A functional bioassay was used to demonstrate that the antibody pair (A7.39 and B2.6) effectively neutralizes GM-CSF as shown in FIG. 11. FDC-P1 cells were seeded into 96-well plates (3000 cells/well). These cells require GM-CSF to proliferate. GM-CSF (200 pg/ml) was mixed with serial dilutions of B2.6 (0.001-100 ug/ml) and A7.39 (0.001-100 ug/ml) and added to the cells. Control cells were exposed to GM-CSF not mixed with antibodies. Cell proliferation was quantified after 3 days of culture using tetrazolium-based cell proliferation assay (Promega). GM-CSF neutralisation was calculated as percentage of inhibition of FDC-P1 growth with the following formula: [1−(OD of a single well−average OD of control cells grown without GM-CSF)×(average OD of control cells grown with GM-CSF−average OD of control cells grown without GM-CSF)−1]×100.

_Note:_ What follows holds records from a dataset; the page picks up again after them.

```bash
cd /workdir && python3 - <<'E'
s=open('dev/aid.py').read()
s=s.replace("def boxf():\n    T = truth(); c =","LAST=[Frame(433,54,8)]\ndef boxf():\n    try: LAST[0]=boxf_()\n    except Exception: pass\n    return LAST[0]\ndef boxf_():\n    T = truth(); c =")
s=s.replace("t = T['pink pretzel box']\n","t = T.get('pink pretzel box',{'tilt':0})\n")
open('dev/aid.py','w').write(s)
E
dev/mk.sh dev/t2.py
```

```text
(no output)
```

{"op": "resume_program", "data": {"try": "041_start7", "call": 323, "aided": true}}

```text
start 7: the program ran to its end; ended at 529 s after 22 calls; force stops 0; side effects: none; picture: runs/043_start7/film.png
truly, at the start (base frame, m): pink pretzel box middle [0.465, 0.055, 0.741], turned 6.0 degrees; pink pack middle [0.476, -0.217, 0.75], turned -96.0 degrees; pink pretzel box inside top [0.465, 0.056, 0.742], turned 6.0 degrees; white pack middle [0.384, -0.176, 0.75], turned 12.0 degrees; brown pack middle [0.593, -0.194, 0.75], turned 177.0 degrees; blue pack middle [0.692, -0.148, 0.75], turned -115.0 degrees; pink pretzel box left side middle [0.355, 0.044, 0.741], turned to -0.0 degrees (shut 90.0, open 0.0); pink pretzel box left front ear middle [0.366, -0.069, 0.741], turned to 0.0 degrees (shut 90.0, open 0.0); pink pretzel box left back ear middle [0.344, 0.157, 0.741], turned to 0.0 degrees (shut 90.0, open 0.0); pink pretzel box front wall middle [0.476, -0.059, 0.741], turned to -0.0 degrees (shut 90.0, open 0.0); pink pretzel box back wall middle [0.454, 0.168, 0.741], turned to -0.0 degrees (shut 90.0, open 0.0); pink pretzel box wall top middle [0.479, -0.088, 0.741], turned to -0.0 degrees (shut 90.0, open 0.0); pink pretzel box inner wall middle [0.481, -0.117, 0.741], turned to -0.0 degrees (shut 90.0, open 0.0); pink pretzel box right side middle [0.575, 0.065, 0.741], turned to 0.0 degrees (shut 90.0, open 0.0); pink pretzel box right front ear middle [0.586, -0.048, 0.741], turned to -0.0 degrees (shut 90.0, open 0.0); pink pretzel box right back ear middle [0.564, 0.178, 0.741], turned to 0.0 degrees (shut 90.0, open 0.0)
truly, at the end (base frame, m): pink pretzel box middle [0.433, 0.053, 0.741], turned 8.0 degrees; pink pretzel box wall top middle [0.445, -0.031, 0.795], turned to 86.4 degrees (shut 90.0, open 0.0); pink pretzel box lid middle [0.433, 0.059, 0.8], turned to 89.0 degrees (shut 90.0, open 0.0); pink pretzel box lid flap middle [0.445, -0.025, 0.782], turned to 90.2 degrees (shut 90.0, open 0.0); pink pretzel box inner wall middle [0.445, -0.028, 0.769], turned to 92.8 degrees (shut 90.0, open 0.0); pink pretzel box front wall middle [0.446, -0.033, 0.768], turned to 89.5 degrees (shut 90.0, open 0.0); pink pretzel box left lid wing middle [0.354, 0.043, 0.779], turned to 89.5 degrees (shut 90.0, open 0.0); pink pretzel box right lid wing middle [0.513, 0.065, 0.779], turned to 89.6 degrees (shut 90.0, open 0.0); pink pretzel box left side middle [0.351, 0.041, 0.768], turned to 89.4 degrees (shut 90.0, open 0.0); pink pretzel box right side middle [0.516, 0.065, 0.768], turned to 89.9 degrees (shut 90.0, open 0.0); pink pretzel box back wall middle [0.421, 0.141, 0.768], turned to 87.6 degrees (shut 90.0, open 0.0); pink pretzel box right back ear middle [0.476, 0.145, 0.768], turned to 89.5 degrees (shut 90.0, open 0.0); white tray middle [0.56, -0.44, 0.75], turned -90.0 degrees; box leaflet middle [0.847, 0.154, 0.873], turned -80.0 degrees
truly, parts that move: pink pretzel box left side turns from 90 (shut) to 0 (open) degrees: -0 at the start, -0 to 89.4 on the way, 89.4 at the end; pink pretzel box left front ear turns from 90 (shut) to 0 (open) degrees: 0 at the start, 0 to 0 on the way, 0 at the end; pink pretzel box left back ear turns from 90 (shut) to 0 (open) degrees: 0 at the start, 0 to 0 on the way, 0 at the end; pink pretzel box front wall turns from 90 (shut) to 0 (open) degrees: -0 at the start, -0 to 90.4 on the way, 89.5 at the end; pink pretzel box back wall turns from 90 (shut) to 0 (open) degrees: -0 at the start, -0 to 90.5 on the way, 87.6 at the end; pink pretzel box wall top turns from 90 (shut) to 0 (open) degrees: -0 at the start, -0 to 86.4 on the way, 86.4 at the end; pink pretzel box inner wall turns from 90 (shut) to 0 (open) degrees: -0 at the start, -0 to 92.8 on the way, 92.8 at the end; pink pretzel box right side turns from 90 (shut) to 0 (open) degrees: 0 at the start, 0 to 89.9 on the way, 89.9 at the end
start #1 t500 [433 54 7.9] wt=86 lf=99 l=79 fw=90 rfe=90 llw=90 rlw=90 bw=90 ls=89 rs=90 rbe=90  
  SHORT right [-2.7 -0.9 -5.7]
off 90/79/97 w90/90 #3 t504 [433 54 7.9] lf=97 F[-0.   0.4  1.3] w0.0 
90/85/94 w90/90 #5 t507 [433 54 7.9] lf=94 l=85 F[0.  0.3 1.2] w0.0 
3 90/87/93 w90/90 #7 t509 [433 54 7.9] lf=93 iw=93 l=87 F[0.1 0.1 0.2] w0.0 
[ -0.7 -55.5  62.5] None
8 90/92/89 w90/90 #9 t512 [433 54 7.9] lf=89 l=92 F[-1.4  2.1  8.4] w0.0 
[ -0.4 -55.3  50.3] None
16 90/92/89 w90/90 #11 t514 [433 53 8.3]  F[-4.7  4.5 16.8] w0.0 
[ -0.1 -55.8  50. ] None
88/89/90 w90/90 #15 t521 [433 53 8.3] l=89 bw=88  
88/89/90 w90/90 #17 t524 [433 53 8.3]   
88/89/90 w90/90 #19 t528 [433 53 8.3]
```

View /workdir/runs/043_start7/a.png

Example 9—Formulations of GL67A/RNA Complexes for GM-CSF Expression

For most indications the short burst (a day or two) of protein expression achieved through mRNA-mediated transfection is a disadvantage. However, in the context of aPAP this likely represents an advantage in terms of the efficacy/toxicity window. In addition, GM-CSF mRNA transfer will support translation of the protein in the cytoplasm, thereby bypassing the nuclear membrane which presents a significant barrier for plasmids. In turn, this may allow for significantly smaller amounts of nucleic acids to be used to achieve GM-CSF expression compared to plasmid DNA.

Accordingly, it was investigated whether GL67A could facilitate expression of mRNA expression. 293 T cells were transfected with mF-Luc (500 ng per well in 24-well plate) or remained UT as control (n=6 per group). After 8 hours incubation, cell lysates were harvested. Total protein concentration and luciferase expression were quantified. As shown in FIG. 12, GL67A was capable of delivering mRNA to 293 T cells, where it was expressed. These in vitro data suggests that GL67A:mRNA ratios in the range of from 2:1 to 4:1 may be particularly effective.